Of course, no one talks about Republican identity politics. Being a white evangelical is as much an identity as being Black or trans. Indeed, after Mitt Romney’s loss in 2012, the GOP actually undertook a post mortem that concluded that the party was too narrowly focused and needed to expand its outreach to voters, including gay voters, by being more compassionate. With Trump, the party moved in the opposite direction.

The simplest explanation for Harris’ loss is that people weren’t happy with the economy. Joe Biden hanging on as long as he did hurt Democrats as well. The Democrats didn’t have a compelling message about the price of eggs and paid the price for it. Immediately jumping to the conclusion that Democrats are in dire straits as a result is quite the leap. Frankly, nothing was likely to overcome people’s heartburn over the lingering effects of inflation.

There are other complicating factors. Certainly one thing that the pundits aren’t taking into account is the environment of disinformation that social media has enabled, making it harder for reason to puncture lies.

The other issue that people seem to forget is that Trump didn’t win by a landslide. He didn’t win a majority of voters, and his margin of victory was a slender 1.6% (and shrinking as vote counts are finalized.) Trump has proclaimed this “a powerful mandate,” when in fact it’s anything but. He’s abetted in his hyperbole by the media, which make his win sound like Ronald Reagan’s 1984 blowout.
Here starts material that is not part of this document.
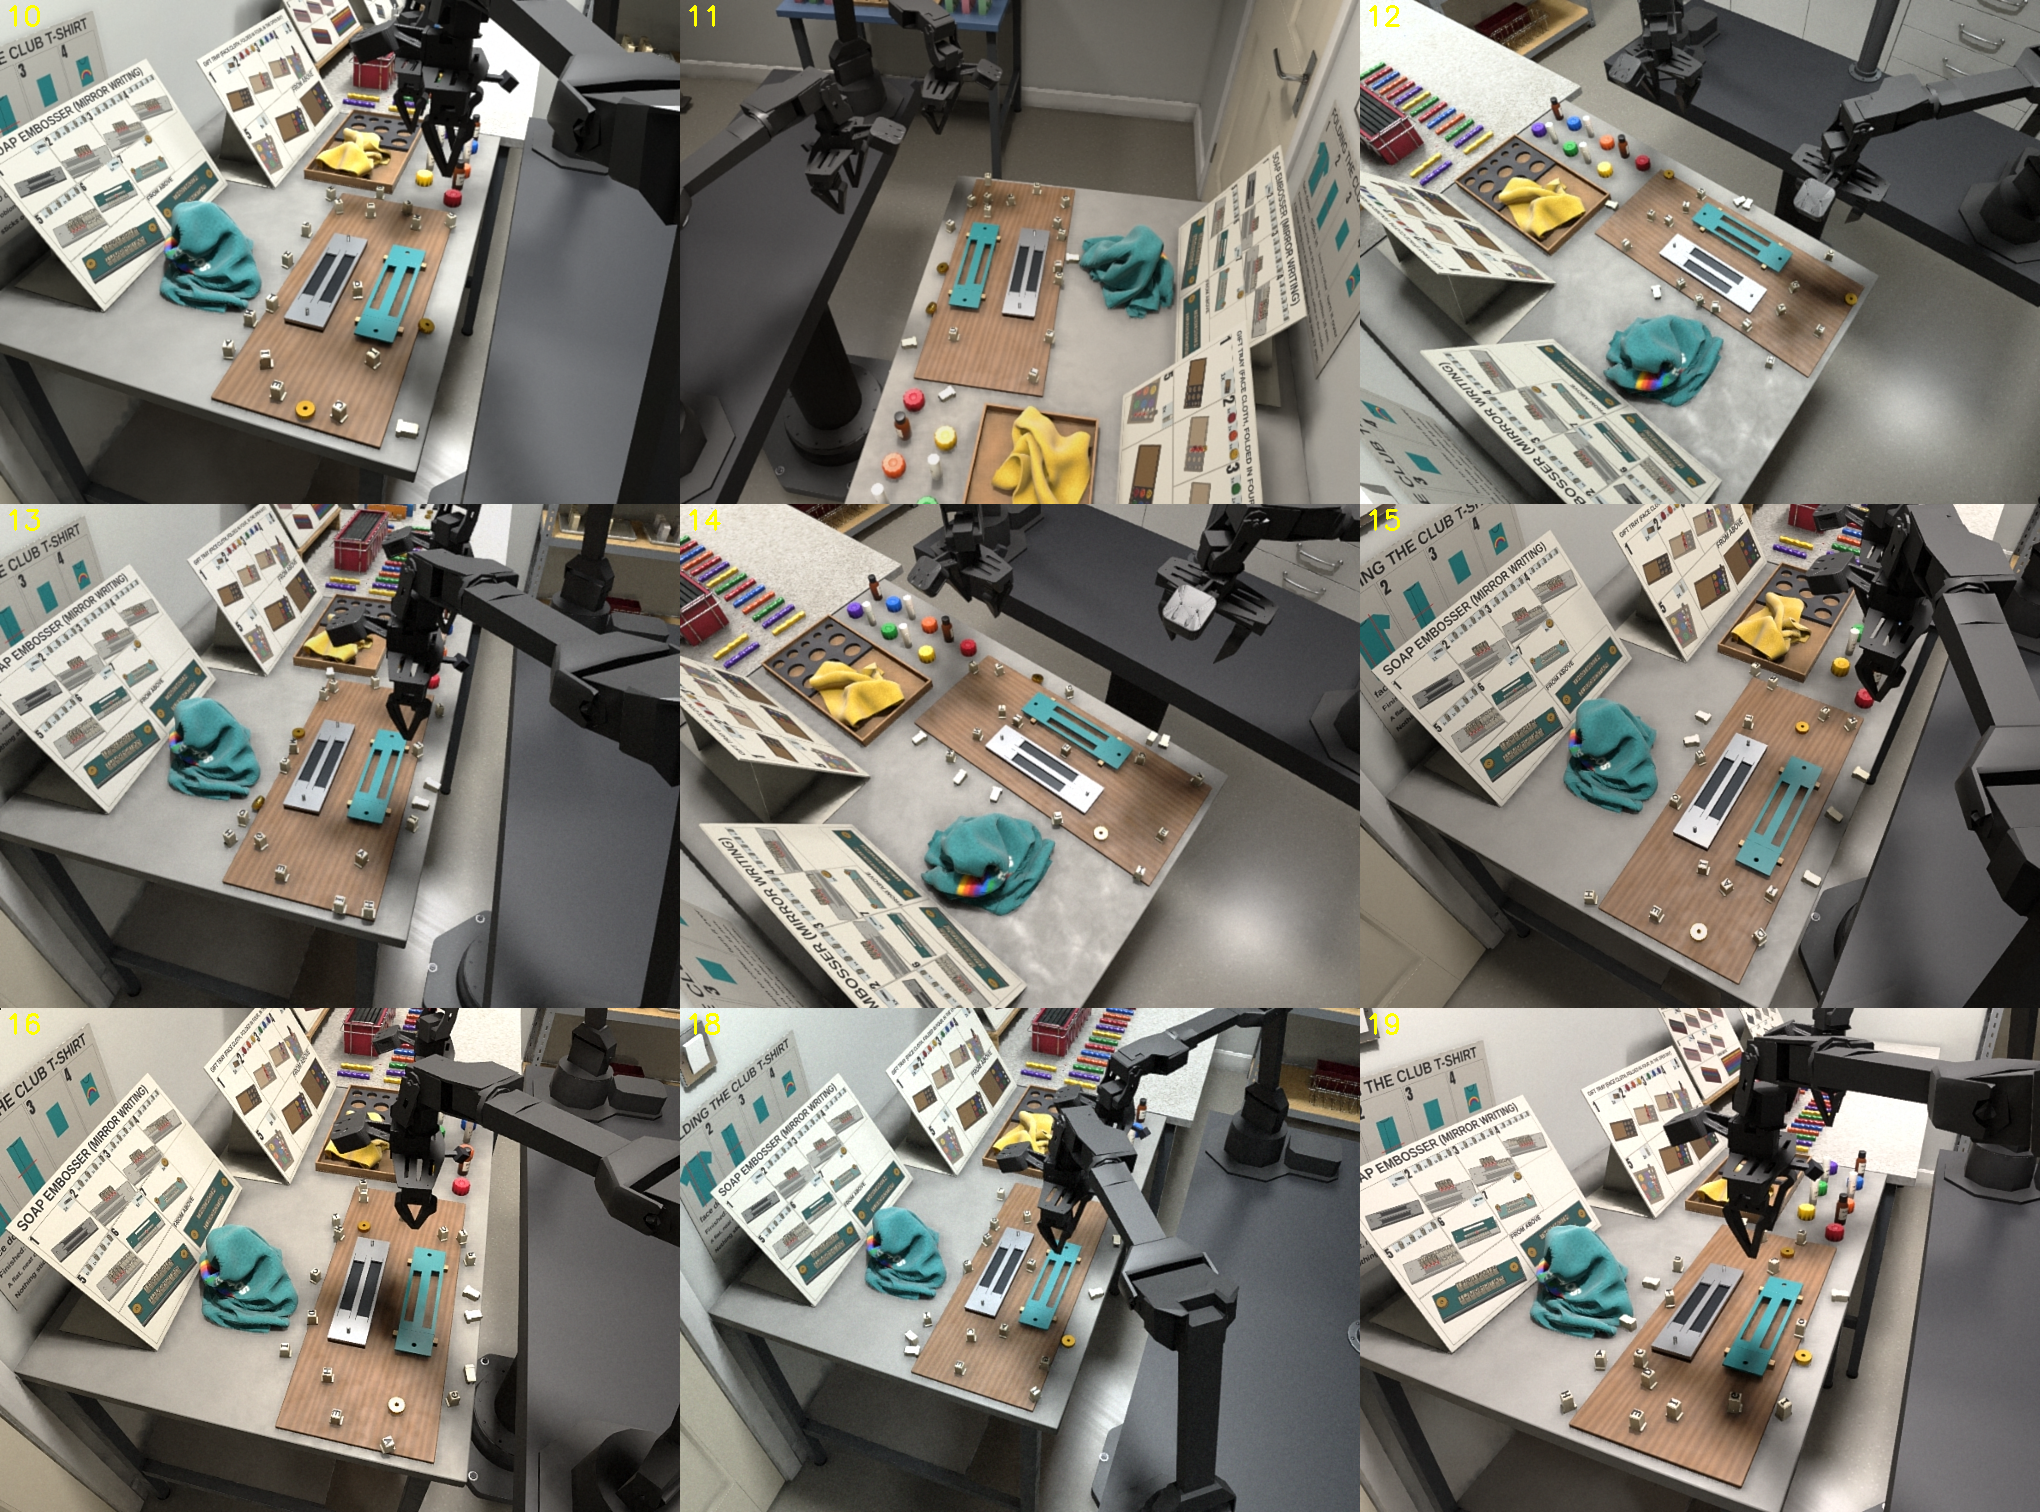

Perhaps the best comment on post-election debate comes from Sen. Brian Schatz (D-HI). Schatz told New York Magazine that he doesn’t know what went wrong. But what he does know that he doesn’t buy the armchair analyses that the media love.

“I happen to be wary of anybody who thinks this result vindicates their particular policy worldview, whether people think we were too far to the left, or not populist enough, or not pro-Israel enough, or not pro-Palestinian enough,” he said. “I am deeply suspicious of anybody who uses this result just to advocate for what they wanted all along.”